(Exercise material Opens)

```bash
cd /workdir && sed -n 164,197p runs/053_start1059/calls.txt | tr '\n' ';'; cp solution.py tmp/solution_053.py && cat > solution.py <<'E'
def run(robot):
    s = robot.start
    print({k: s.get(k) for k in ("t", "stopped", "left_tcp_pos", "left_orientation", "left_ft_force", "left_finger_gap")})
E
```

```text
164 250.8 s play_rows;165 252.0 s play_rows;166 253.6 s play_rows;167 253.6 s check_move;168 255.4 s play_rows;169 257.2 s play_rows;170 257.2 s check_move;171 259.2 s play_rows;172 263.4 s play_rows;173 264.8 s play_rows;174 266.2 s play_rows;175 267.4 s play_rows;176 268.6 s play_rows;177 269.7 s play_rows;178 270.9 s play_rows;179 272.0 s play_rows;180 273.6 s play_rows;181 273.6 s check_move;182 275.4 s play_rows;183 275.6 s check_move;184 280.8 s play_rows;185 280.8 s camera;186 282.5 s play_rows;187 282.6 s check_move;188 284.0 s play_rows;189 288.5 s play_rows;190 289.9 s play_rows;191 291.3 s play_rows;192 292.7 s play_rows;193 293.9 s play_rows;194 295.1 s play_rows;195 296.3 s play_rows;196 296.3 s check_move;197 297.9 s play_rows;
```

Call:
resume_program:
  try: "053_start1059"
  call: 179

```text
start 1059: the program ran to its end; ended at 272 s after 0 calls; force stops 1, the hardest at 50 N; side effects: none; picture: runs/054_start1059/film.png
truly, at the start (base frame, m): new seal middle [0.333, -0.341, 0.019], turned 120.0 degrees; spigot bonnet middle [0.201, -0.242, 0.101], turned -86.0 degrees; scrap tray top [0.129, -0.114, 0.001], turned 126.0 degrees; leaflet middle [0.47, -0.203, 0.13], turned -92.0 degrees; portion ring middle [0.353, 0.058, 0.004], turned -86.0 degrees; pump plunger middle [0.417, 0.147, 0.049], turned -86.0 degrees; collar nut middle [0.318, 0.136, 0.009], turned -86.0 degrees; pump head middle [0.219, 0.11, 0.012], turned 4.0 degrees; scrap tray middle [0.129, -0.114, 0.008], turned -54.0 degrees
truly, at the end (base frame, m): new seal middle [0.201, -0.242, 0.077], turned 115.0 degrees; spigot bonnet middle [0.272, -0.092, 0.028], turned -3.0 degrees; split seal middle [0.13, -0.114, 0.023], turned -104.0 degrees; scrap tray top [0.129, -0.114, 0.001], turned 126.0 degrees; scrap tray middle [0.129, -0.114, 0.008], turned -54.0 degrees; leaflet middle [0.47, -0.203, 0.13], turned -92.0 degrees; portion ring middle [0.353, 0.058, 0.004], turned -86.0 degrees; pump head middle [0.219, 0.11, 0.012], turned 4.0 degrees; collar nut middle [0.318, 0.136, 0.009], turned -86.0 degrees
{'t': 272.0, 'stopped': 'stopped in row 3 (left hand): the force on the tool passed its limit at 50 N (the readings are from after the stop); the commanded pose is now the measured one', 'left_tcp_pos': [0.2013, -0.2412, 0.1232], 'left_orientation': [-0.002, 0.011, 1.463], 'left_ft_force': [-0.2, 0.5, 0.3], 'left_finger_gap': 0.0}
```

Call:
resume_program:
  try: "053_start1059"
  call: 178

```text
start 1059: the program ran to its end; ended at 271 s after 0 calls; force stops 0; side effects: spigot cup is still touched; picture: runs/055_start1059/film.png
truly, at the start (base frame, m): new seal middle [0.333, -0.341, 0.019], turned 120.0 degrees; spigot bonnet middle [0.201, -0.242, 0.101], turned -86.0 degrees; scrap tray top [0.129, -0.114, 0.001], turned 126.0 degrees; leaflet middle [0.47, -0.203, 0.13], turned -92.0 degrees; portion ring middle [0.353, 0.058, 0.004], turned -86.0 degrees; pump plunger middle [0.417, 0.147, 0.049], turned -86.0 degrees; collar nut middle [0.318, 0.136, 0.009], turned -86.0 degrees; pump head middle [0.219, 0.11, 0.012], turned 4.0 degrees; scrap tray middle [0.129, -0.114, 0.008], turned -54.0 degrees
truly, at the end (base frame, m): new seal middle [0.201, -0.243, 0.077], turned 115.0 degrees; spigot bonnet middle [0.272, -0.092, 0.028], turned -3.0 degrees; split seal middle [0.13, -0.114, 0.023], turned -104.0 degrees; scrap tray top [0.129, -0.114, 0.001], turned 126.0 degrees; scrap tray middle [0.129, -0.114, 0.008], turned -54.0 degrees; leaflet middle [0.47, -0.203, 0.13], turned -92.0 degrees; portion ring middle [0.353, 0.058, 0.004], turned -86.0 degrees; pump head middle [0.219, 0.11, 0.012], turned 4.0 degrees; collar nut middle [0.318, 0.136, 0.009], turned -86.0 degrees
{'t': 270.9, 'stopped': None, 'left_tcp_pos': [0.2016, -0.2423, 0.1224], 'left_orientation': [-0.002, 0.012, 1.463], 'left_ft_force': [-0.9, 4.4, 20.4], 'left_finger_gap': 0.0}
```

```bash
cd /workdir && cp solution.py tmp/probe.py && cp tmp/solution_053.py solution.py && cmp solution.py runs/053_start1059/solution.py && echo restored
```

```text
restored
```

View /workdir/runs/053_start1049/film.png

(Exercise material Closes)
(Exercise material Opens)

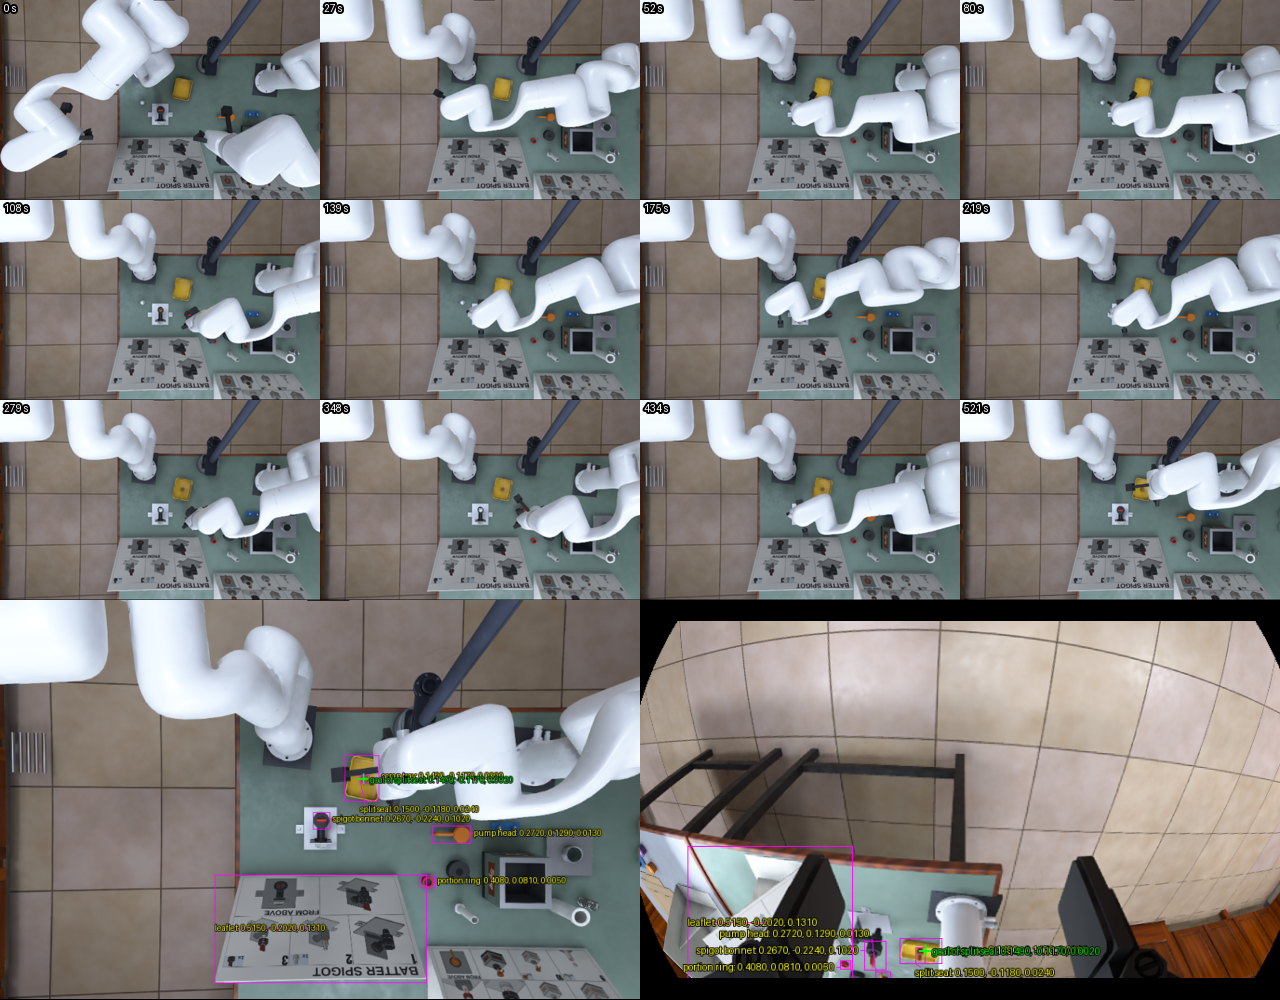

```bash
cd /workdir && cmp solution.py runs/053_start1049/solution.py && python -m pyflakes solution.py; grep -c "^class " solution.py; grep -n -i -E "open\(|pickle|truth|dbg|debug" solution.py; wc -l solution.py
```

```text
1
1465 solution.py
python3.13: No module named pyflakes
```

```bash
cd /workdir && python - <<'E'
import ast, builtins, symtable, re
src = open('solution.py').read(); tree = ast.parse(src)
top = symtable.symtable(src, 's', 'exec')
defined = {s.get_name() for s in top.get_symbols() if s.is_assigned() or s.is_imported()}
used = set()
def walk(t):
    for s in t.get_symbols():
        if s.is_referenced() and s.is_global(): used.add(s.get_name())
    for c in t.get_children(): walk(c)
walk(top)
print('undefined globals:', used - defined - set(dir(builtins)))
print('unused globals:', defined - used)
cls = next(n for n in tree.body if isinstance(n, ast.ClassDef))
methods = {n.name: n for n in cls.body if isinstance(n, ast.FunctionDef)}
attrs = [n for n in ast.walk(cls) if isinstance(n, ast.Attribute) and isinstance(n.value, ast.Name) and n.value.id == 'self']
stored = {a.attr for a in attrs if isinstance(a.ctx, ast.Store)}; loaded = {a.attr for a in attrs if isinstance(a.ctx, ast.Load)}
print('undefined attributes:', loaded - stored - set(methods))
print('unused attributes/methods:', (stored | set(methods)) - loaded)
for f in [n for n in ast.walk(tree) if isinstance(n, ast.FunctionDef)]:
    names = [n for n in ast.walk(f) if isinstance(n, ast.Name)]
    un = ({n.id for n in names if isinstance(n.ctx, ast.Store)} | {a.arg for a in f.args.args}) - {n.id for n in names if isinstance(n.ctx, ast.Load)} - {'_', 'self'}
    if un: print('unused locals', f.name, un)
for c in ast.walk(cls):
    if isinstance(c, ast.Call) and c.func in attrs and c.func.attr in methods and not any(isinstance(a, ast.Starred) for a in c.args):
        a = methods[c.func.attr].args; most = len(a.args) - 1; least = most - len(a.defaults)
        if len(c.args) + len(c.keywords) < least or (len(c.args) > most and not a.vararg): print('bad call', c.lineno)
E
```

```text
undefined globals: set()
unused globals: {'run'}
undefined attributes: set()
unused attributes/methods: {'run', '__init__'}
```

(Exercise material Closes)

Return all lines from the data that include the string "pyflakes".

cd /workdir && cmp solution.py runs/053_start1049/solution.py && python -m pyflakes solution.py; grep -c "^class " solution.py; grep -n -i -E "open\(|pickle|truth|dbg|debug" solution.py; wc -l solution.py
python3.13: No module named pyflakes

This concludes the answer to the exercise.